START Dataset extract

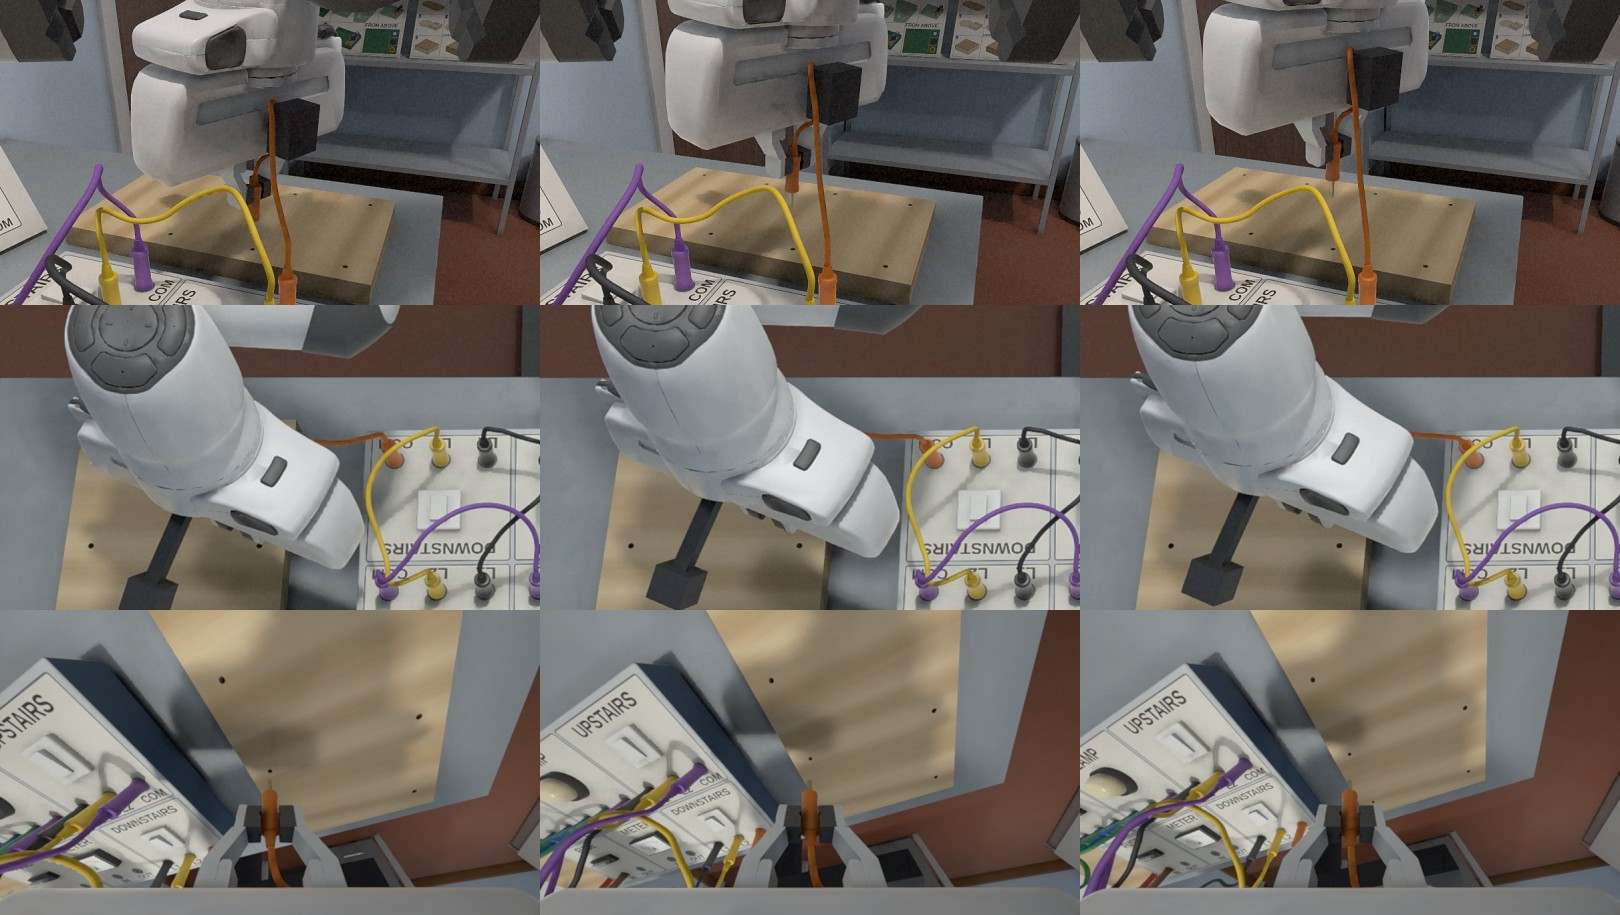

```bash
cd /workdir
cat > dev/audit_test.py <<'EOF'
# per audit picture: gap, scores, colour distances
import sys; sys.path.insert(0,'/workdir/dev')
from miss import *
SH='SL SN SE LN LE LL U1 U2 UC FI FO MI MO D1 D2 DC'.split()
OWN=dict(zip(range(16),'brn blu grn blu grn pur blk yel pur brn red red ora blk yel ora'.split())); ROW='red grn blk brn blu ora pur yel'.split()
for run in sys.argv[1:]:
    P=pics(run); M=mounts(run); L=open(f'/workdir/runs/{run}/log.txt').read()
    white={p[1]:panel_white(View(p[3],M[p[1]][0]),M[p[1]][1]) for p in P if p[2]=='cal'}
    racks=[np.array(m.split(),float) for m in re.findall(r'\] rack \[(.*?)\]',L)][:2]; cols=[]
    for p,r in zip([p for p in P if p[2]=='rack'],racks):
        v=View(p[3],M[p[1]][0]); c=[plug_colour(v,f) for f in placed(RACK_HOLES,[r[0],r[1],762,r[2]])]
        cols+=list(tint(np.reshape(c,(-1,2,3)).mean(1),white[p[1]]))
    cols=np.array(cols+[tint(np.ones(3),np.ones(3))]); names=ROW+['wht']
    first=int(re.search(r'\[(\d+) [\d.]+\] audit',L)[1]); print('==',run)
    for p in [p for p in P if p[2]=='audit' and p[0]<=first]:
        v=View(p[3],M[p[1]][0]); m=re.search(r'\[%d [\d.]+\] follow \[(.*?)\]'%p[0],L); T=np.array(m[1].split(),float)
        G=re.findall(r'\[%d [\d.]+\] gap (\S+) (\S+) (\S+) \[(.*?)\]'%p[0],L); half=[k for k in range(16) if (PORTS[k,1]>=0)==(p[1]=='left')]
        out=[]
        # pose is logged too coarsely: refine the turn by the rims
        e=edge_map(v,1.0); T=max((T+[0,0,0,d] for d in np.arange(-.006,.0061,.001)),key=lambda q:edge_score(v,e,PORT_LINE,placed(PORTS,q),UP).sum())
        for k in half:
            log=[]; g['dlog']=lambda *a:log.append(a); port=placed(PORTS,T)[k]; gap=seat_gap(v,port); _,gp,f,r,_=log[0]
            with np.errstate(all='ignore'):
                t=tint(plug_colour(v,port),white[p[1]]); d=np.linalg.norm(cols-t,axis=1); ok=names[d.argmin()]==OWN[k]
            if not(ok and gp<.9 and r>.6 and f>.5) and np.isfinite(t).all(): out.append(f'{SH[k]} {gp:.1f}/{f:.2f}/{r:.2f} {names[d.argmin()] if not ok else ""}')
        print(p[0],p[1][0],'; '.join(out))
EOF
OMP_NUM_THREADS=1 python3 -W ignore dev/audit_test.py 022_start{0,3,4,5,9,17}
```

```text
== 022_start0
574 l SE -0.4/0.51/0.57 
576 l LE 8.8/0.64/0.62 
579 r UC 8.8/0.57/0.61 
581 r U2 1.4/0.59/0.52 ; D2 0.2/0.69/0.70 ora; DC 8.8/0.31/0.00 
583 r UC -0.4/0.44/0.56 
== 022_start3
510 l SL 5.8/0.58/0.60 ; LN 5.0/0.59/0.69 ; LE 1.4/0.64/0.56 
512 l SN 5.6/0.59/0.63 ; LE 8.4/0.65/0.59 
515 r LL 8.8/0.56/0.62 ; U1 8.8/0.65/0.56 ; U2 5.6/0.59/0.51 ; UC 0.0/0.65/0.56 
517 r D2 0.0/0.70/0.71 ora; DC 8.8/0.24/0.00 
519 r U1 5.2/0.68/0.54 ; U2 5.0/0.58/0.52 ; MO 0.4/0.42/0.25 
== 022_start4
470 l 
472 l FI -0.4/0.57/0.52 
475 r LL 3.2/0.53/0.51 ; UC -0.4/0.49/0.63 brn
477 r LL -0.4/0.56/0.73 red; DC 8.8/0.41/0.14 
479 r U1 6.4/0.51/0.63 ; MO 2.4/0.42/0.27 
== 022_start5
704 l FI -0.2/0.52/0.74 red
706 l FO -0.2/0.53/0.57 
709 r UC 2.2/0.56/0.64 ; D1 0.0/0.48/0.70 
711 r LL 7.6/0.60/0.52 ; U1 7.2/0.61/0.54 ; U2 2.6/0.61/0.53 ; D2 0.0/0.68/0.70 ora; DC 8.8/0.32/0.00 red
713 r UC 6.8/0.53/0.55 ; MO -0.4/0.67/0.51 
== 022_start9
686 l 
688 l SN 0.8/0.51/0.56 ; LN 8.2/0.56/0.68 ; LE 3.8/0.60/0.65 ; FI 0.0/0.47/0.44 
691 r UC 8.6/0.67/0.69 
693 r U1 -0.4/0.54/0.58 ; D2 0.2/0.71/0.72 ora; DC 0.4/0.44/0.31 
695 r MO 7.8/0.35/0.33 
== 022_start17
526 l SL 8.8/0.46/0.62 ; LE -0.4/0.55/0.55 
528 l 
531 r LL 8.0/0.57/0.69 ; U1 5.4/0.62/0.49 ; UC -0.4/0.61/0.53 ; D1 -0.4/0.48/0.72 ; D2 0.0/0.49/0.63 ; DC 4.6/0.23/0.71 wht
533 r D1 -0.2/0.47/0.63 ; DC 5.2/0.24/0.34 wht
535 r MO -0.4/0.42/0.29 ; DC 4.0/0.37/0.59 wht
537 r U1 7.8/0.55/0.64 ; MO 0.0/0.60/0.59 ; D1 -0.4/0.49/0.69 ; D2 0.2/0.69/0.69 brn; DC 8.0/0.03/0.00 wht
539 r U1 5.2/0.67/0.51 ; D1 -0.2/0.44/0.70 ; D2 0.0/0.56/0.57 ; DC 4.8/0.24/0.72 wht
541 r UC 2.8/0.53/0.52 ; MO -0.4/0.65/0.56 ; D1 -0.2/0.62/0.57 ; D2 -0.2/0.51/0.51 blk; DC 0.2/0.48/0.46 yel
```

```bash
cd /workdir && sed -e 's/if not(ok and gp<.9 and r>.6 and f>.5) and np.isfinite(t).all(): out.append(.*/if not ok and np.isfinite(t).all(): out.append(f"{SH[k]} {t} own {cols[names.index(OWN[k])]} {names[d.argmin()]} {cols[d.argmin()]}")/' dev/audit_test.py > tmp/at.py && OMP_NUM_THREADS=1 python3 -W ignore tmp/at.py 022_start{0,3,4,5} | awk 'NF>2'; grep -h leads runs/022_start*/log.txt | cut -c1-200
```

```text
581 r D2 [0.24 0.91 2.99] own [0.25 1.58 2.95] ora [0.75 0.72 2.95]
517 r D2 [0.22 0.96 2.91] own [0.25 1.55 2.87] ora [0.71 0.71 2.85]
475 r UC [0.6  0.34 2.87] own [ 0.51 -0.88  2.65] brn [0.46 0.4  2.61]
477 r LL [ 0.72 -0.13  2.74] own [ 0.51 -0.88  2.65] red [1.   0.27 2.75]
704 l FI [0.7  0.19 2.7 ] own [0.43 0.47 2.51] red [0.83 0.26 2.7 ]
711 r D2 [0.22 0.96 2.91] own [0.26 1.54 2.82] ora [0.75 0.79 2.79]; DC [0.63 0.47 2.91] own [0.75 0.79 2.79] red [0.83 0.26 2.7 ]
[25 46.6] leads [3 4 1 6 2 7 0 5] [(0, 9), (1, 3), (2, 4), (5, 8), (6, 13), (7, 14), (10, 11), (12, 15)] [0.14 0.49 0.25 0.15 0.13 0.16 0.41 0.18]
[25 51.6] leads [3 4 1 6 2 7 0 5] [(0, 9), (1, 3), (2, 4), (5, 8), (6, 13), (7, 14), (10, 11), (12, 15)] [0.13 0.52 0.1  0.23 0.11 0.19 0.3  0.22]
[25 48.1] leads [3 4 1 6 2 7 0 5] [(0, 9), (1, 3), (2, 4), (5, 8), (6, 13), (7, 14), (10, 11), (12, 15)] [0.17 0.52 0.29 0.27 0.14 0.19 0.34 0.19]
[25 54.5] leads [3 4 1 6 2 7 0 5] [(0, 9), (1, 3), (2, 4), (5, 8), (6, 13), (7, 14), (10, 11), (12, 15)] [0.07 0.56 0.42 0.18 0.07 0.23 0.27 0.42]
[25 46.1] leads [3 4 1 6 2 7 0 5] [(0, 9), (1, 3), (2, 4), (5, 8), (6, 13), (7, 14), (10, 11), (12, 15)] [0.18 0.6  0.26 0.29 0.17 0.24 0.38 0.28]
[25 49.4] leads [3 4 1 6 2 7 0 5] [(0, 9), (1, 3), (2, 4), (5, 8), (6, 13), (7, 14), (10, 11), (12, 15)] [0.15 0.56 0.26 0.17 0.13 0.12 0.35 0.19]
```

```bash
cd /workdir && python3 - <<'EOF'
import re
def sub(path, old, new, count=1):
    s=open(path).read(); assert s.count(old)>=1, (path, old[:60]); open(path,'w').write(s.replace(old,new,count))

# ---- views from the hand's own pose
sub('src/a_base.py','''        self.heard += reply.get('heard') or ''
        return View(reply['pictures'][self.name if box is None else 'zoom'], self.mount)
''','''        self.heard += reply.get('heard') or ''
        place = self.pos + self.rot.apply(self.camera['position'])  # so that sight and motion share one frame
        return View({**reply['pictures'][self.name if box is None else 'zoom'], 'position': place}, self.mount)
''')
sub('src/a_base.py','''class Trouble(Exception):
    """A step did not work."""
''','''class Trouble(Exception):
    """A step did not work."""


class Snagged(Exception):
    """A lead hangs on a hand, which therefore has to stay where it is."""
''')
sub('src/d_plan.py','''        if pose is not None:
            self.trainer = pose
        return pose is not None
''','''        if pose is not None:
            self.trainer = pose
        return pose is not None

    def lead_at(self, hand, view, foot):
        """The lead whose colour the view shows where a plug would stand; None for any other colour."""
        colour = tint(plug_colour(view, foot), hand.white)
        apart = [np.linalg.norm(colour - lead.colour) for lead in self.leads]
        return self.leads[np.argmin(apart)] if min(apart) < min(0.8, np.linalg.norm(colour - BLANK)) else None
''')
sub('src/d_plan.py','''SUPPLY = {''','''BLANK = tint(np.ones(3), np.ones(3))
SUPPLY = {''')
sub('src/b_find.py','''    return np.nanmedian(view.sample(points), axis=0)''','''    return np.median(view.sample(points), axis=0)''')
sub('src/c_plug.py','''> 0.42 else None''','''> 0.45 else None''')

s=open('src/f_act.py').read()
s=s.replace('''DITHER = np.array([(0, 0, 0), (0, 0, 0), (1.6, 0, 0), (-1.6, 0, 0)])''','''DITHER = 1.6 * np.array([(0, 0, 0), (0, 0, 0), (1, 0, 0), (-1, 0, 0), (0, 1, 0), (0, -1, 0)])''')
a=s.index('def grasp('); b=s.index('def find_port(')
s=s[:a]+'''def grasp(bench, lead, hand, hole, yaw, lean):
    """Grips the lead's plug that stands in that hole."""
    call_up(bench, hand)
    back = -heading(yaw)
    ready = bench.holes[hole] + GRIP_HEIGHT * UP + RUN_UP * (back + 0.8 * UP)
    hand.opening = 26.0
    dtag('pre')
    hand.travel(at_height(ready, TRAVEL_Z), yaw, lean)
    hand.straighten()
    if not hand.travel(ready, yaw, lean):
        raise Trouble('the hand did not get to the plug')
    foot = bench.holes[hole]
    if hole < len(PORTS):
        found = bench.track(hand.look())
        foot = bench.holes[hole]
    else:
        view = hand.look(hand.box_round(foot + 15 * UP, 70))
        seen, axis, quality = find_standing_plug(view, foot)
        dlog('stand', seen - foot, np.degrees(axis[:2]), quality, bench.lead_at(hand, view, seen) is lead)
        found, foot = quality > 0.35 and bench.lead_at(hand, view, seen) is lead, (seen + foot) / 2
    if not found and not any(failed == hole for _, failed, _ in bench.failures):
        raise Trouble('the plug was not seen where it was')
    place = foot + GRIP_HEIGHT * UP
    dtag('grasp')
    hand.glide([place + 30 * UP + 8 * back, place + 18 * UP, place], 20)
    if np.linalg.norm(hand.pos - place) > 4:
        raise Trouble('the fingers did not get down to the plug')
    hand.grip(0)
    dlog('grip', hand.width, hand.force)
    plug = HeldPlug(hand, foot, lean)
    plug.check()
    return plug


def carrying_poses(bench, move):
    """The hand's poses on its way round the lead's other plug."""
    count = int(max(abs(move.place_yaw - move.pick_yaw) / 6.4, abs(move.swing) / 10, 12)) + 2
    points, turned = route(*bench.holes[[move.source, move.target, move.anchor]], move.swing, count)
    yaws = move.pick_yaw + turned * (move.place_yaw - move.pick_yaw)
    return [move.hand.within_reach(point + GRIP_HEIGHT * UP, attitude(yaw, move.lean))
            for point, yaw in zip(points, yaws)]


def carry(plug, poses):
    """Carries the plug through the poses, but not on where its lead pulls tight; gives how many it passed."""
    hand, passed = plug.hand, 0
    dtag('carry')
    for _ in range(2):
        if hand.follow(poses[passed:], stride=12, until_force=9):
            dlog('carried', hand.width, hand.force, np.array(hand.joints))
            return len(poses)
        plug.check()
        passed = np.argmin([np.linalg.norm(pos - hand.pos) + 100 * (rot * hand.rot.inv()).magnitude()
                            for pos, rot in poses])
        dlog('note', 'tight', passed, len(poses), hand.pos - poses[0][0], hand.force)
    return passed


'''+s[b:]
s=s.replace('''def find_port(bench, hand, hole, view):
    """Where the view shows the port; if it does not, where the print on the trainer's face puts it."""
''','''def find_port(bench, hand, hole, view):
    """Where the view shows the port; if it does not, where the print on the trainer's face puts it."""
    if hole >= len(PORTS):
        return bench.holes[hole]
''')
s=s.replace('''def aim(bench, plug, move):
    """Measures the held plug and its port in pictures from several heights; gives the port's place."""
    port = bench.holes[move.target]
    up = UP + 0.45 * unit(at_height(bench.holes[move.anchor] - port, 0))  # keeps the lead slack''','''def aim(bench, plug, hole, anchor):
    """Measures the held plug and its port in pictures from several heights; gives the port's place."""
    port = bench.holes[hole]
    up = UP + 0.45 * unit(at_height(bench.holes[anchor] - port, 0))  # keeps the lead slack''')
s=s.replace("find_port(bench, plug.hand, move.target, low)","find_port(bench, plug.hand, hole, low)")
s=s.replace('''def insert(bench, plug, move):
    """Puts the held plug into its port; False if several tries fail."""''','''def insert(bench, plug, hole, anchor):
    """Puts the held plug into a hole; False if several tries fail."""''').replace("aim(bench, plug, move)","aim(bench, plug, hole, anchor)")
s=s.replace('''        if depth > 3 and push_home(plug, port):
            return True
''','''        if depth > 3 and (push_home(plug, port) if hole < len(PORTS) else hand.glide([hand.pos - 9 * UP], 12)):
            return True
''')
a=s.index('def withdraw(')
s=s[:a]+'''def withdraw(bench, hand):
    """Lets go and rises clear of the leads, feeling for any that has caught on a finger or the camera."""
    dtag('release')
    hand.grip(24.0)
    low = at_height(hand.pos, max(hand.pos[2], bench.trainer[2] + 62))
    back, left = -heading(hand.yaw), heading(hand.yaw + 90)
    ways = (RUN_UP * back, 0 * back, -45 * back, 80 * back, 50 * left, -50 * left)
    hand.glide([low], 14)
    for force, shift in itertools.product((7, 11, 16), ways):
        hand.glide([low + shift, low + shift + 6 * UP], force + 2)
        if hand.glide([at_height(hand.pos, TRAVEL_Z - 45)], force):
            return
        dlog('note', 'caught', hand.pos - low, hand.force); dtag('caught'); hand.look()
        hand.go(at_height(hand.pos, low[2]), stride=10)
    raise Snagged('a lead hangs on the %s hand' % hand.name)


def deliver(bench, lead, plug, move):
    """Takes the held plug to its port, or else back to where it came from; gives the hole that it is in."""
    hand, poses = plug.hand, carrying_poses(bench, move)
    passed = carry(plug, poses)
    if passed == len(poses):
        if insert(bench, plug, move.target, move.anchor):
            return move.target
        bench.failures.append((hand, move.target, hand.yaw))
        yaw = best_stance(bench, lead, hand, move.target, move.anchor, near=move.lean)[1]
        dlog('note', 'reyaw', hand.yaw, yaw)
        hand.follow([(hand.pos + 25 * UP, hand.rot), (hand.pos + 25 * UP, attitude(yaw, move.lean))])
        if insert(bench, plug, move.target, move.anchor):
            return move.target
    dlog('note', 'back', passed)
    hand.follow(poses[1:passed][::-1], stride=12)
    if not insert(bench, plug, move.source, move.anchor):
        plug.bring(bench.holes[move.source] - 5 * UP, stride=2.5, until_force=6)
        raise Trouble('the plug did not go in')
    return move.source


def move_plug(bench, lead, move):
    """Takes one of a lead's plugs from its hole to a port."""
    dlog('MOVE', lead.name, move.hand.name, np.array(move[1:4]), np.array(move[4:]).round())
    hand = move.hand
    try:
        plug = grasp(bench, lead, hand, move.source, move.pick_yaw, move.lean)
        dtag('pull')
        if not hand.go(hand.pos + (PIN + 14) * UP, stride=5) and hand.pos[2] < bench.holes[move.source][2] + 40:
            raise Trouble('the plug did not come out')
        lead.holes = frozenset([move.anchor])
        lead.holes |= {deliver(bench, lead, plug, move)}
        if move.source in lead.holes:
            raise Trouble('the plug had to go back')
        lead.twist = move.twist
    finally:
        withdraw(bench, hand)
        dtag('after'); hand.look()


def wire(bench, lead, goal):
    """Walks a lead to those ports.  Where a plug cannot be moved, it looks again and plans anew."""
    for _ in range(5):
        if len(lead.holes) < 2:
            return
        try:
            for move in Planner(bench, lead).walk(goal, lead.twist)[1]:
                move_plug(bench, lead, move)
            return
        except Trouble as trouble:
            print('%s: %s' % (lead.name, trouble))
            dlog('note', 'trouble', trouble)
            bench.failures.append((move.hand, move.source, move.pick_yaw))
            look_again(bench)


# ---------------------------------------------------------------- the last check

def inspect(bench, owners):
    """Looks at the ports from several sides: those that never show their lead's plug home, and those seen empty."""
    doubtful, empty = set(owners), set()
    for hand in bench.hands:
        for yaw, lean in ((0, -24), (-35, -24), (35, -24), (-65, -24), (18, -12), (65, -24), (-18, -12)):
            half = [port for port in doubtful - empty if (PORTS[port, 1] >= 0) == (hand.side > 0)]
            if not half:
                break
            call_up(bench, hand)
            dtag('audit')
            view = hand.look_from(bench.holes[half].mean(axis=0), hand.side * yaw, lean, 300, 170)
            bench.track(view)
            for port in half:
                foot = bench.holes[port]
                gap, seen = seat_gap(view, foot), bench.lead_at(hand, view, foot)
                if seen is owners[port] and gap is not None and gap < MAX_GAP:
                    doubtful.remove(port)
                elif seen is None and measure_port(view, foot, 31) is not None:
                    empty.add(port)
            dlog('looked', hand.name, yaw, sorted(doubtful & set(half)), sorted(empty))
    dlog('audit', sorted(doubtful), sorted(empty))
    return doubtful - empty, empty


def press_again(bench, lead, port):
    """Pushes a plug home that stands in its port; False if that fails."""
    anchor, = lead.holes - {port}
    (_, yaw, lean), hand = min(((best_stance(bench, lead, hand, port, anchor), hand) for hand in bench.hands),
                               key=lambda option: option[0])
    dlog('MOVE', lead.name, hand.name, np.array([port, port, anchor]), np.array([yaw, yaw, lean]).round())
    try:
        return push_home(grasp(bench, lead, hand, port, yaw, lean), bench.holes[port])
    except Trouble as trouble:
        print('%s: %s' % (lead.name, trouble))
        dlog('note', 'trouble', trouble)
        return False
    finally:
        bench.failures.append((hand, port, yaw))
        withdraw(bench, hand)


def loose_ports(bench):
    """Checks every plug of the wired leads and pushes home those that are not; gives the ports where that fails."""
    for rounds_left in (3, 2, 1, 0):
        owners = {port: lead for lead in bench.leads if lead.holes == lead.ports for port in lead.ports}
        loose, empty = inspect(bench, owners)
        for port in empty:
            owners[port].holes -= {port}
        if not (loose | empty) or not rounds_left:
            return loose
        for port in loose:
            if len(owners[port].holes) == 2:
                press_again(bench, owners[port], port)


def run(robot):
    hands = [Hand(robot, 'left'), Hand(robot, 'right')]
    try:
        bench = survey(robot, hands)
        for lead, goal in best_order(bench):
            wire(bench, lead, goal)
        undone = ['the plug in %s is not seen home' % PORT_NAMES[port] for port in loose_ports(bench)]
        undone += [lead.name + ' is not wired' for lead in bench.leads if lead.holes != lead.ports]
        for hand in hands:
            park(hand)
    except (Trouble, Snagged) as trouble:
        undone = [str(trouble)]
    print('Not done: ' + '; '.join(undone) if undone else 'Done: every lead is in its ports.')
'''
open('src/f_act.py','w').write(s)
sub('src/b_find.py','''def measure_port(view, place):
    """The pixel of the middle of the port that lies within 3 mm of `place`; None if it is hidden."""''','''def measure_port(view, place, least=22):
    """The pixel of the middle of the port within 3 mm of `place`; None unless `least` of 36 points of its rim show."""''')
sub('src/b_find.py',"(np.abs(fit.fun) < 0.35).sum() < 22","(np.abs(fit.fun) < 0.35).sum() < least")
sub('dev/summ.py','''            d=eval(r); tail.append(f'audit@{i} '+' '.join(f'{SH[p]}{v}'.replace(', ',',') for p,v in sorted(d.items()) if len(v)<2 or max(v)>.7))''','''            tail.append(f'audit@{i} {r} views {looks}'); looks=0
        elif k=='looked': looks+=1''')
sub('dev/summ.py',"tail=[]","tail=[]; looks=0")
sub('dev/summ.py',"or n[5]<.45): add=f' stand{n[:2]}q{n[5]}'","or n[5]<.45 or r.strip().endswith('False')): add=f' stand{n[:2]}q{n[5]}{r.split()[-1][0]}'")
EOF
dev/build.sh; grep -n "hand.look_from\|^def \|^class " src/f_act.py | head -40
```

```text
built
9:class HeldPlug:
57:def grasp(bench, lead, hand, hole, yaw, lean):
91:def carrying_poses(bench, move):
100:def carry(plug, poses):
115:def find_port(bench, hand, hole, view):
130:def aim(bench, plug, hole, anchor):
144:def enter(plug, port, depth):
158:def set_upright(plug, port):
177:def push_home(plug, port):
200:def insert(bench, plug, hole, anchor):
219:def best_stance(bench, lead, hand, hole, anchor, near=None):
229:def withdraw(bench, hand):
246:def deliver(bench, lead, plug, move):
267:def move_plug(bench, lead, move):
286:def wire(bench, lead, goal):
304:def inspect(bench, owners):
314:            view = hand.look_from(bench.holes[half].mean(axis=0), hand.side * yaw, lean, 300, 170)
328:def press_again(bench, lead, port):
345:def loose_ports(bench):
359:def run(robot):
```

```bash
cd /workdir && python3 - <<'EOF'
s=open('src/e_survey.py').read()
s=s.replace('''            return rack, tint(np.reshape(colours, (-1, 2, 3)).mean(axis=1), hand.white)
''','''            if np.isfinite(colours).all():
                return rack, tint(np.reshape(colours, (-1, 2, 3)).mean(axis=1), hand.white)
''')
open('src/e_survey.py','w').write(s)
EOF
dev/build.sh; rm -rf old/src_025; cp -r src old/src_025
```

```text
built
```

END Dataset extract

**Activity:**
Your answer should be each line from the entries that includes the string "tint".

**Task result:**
        cols+=list(tint(np.reshape(c,(-1,2,3)).mean(1),white[p[1]]))
    cols=np.array(cols+[tint(np.ones(3),np.ones(3))]); names=ROW+['wht']
                t=tint(plug_colour(v,port),white[p[1]]); d=np.linalg.norm(cols-t,axis=1); ok=names[d.argmin()]==OWN[k]
        colour = tint(plug_colour(view, foot), hand.white)
sub('src/d_plan.py','''SUPPLY = {''','''BLANK = tint(np.ones(3), np.ones(3))
s=s.replace('''            return rack, tint(np.reshape(colours, (-1, 2, 3)).mean(axis=1), hand.white)
                return rack, tint(np.reshape(colours, (-1, 2, 3)).mean(axis=1), hand.white)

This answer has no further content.